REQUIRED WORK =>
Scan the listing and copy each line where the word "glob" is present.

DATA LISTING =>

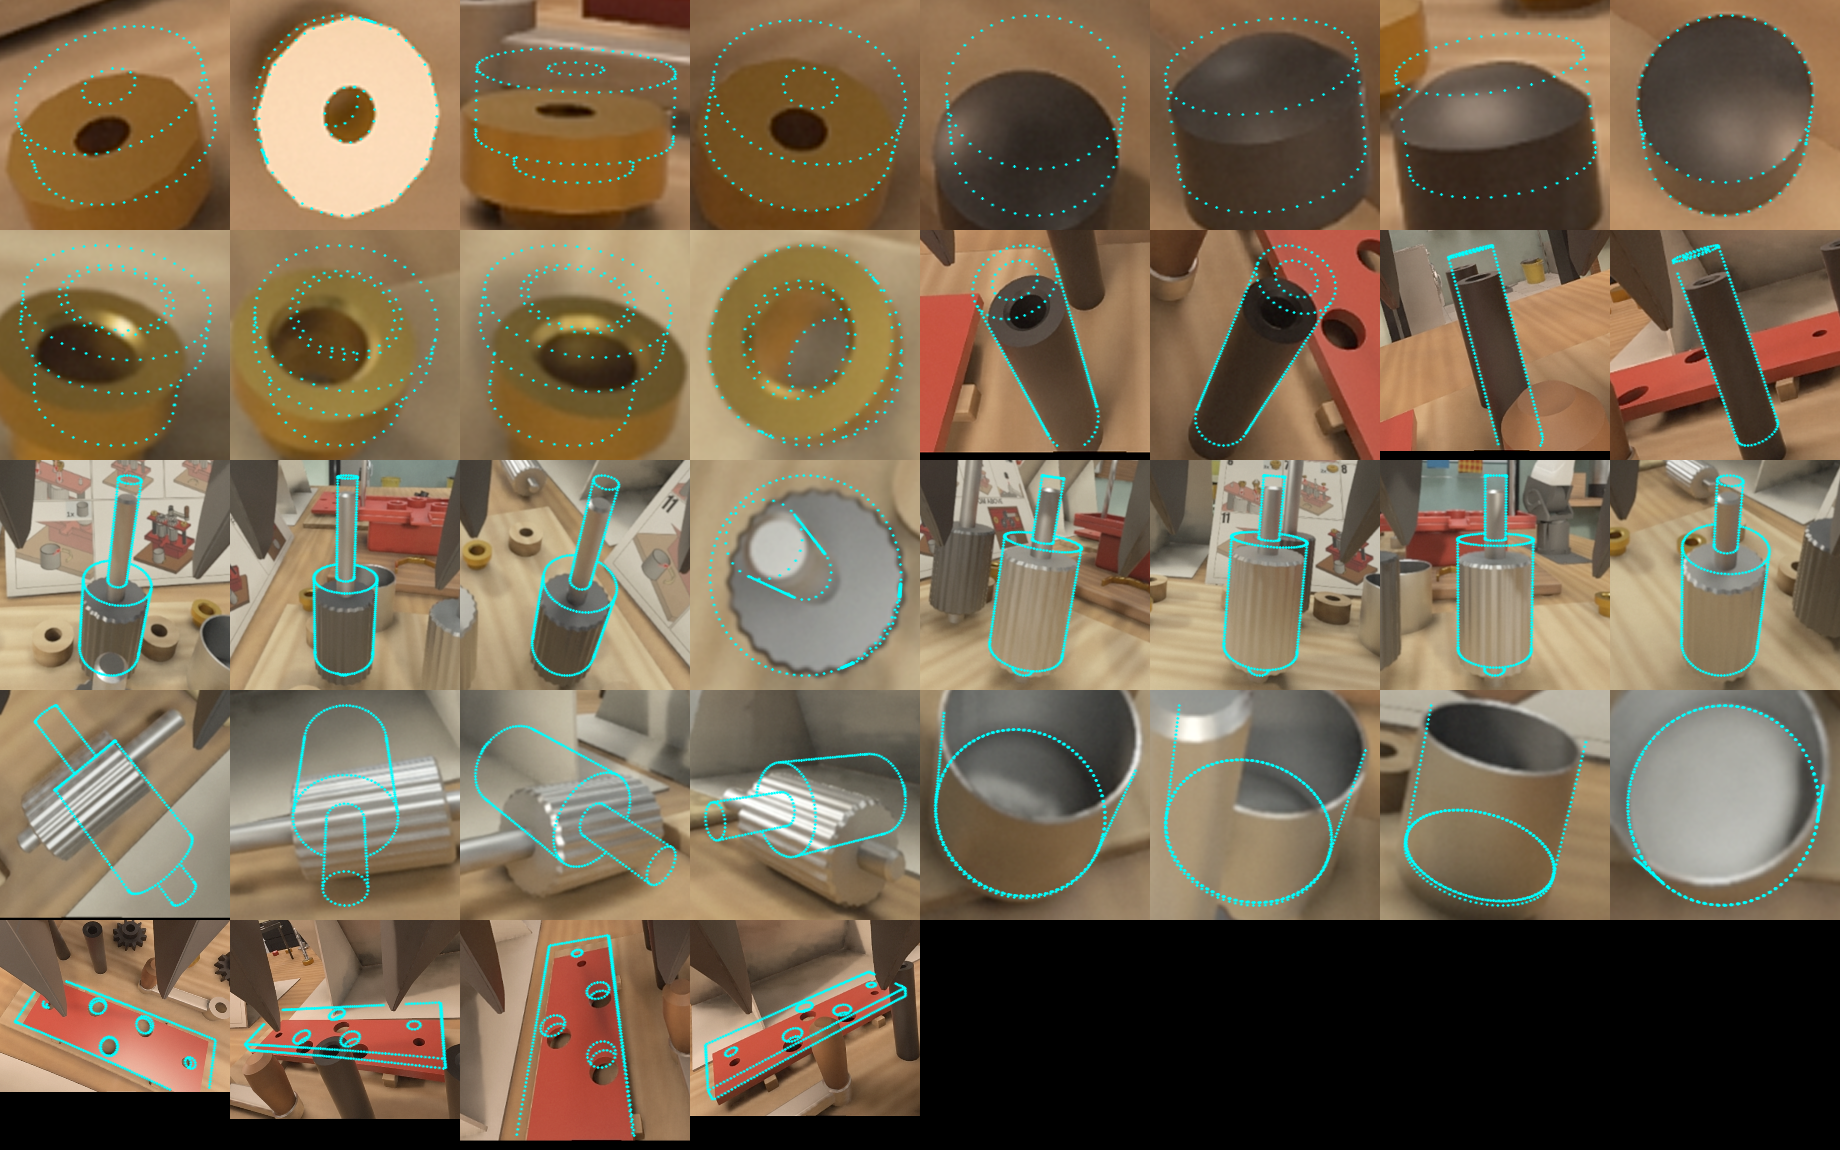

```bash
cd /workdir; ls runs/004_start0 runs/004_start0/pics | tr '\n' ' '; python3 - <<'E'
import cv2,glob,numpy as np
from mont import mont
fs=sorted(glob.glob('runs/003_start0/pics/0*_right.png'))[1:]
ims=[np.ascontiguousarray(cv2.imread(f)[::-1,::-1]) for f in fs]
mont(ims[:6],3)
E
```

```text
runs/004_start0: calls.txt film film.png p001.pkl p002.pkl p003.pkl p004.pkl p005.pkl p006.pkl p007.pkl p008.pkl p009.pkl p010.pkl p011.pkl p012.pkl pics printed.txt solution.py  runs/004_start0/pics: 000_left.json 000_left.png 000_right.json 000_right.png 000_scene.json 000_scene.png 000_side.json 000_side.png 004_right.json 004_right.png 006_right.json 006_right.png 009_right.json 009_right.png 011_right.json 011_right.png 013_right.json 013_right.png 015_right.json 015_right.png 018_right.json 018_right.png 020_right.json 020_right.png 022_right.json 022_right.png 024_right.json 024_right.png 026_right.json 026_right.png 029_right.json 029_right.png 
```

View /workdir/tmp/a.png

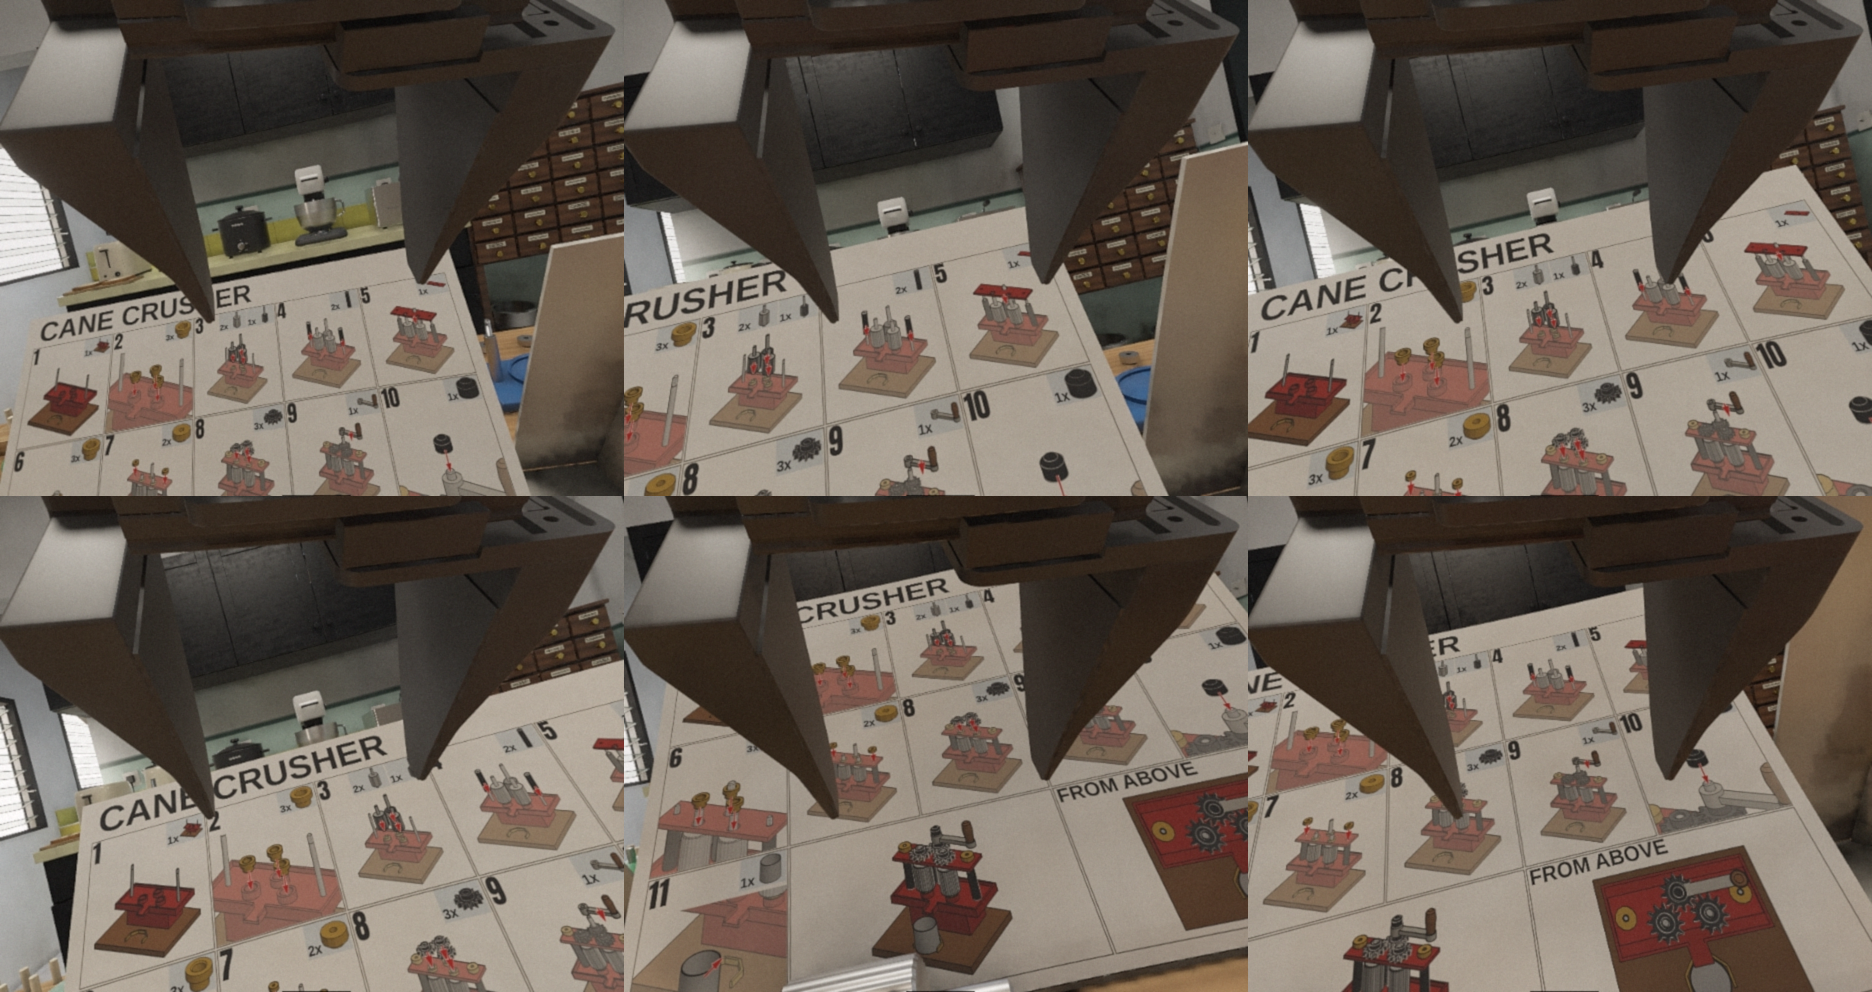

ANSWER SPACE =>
import cv2,glob,numpy as np
fs=sorted(glob.glob('runs/003_start0/pics/0*_right.png'))[1:]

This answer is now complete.